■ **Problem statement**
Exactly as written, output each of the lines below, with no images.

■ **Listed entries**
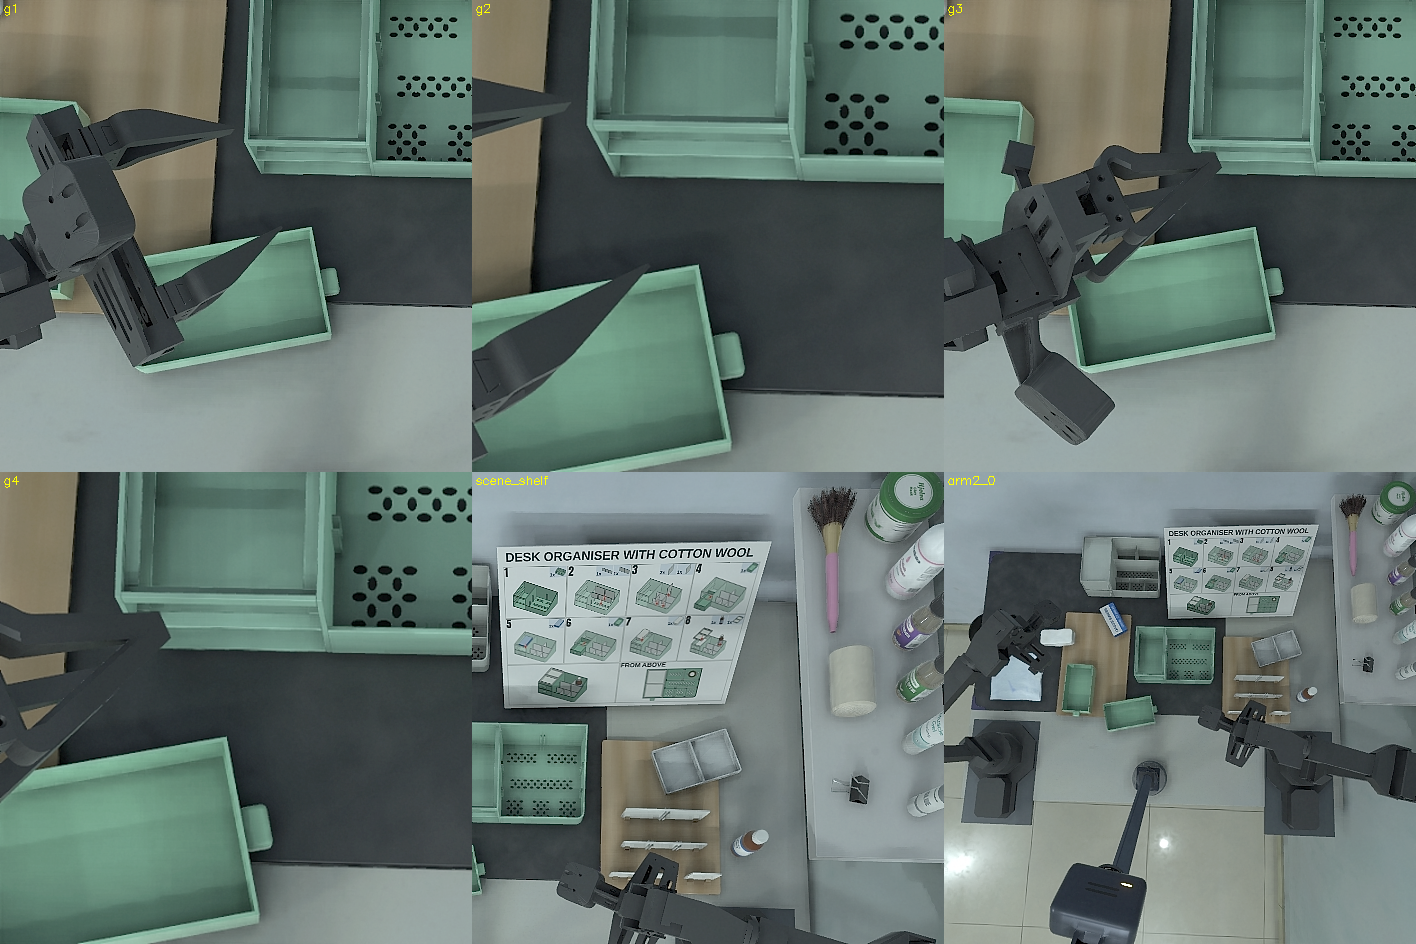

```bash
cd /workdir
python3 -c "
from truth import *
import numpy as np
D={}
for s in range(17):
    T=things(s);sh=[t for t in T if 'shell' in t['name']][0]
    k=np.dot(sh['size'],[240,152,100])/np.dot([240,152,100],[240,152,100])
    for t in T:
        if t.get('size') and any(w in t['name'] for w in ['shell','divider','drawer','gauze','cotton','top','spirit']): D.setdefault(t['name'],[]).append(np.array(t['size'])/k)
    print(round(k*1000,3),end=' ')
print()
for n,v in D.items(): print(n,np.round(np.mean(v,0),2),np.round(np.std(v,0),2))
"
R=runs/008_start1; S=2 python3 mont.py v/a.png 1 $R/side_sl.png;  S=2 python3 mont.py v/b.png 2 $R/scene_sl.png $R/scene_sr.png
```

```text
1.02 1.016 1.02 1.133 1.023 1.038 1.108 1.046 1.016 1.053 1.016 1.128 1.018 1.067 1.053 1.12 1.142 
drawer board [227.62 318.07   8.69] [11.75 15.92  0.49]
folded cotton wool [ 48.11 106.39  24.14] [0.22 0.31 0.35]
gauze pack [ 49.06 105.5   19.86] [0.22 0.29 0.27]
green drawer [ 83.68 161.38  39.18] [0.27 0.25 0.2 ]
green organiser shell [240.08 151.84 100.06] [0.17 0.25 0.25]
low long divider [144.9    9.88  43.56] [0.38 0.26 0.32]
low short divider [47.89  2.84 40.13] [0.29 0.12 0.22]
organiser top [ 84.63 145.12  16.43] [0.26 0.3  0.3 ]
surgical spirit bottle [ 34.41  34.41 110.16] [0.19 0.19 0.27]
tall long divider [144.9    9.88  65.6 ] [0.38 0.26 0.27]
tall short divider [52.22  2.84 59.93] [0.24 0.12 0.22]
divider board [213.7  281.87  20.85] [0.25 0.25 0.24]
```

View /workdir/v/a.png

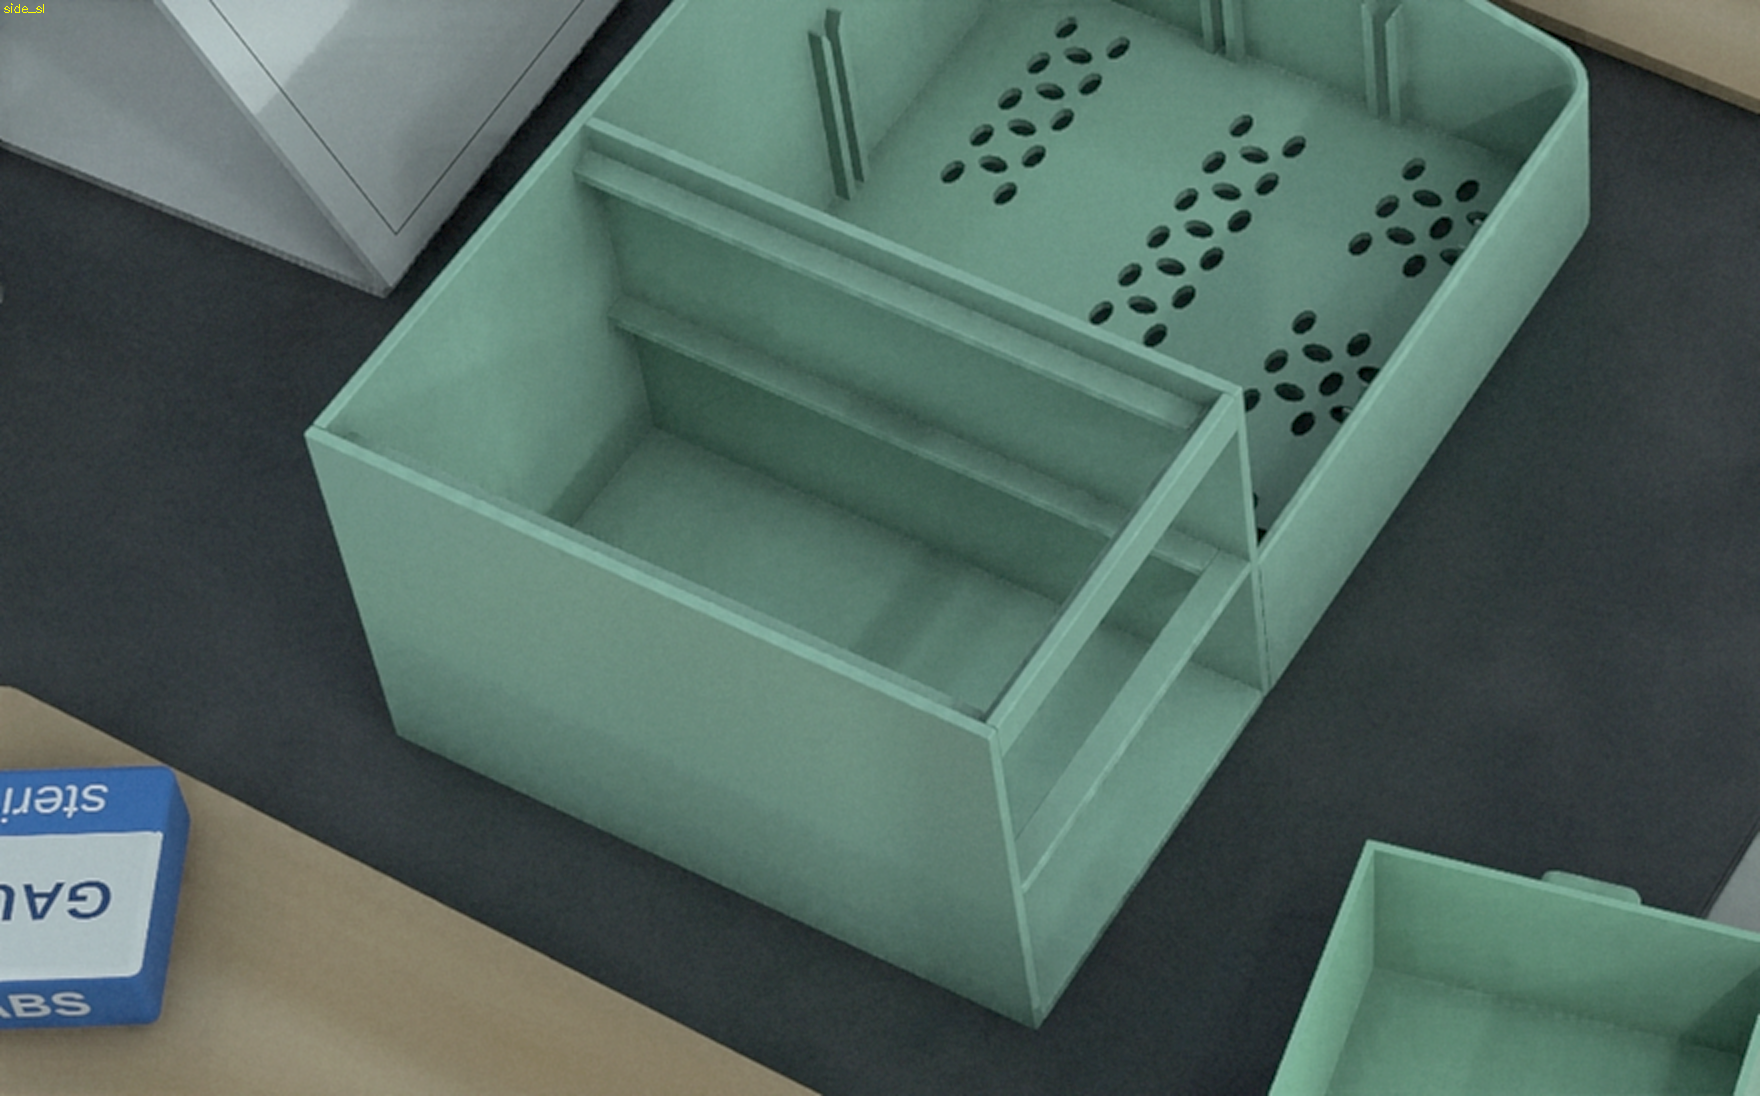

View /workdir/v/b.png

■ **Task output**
```bash
cd /workdir
python3 -c "
from truth import *
import numpy as np
D={}
for s in range(17):
    T=things(s);sh=[t for t in T if 'shell' in t['name']][0]
    k=np.dot(sh['size'],[240,152,100])/np.dot([240,152,100],[240,152,100])
    for t in T:
        if t.get('size') and any(w in t['name'] for w in ['shell','divider','drawer','gauze','cotton','top','spirit']): D.setdefault(t['name'],[]).append(np.array(t['size'])/k)
    print(round(k*1000,3),end=' ')
print()
for n,v in D.items(): print(n,np.round(np.mean(v,0),2),np.round(np.std(v,0),2))
"
R=runs/008_start1; S=2 python3 mont.py v/a.png 1 $R/side_sl.png;  S=2 python3 mont.py v/b.png 2 $R/scene_sl.png $R/scene_sr.png
```

```text
1.02 1.016 1.02 1.133 1.023 1.038 1.108 1.046 1.016 1.053 1.016 1.128 1.018 1.067 1.053 1.12 1.142 
drawer board [227.62 318.07   8.69] [11.75 15.92  0.49]
folded cotton wool [ 48.11 106.39  24.14] [0.22 0.31 0.35]
gauze pack [ 49.06 105.5   19.86] [0.22 0.29 0.27]
green drawer [ 83.68 161.38  39.18] [0.27 0.25 0.2 ]
green organiser shell [240.08 151.84 100.06] [0.17 0.25 0.25]
low long divider [144.9    9.88  43.56] [0.38 0.26 0.32]
low short divider [47.89  2.84 40.13] [0.29 0.12 0.22]
organiser top [ 84.63 145.12  16.43] [0.26 0.3  0.3 ]
surgical spirit bottle [ 34.41  34.41 110.16] [0.19 0.19 0.27]
tall long divider [144.9    9.88  65.6 ] [0.38 0.26 0.27]
tall short divider [52.22  2.84 59.93] [0.24 0.12 0.22]
divider board [213.7  281.87  20.85] [0.25 0.25 0.24]
```

View /workdir/v/a.png


View /workdir/v/b.png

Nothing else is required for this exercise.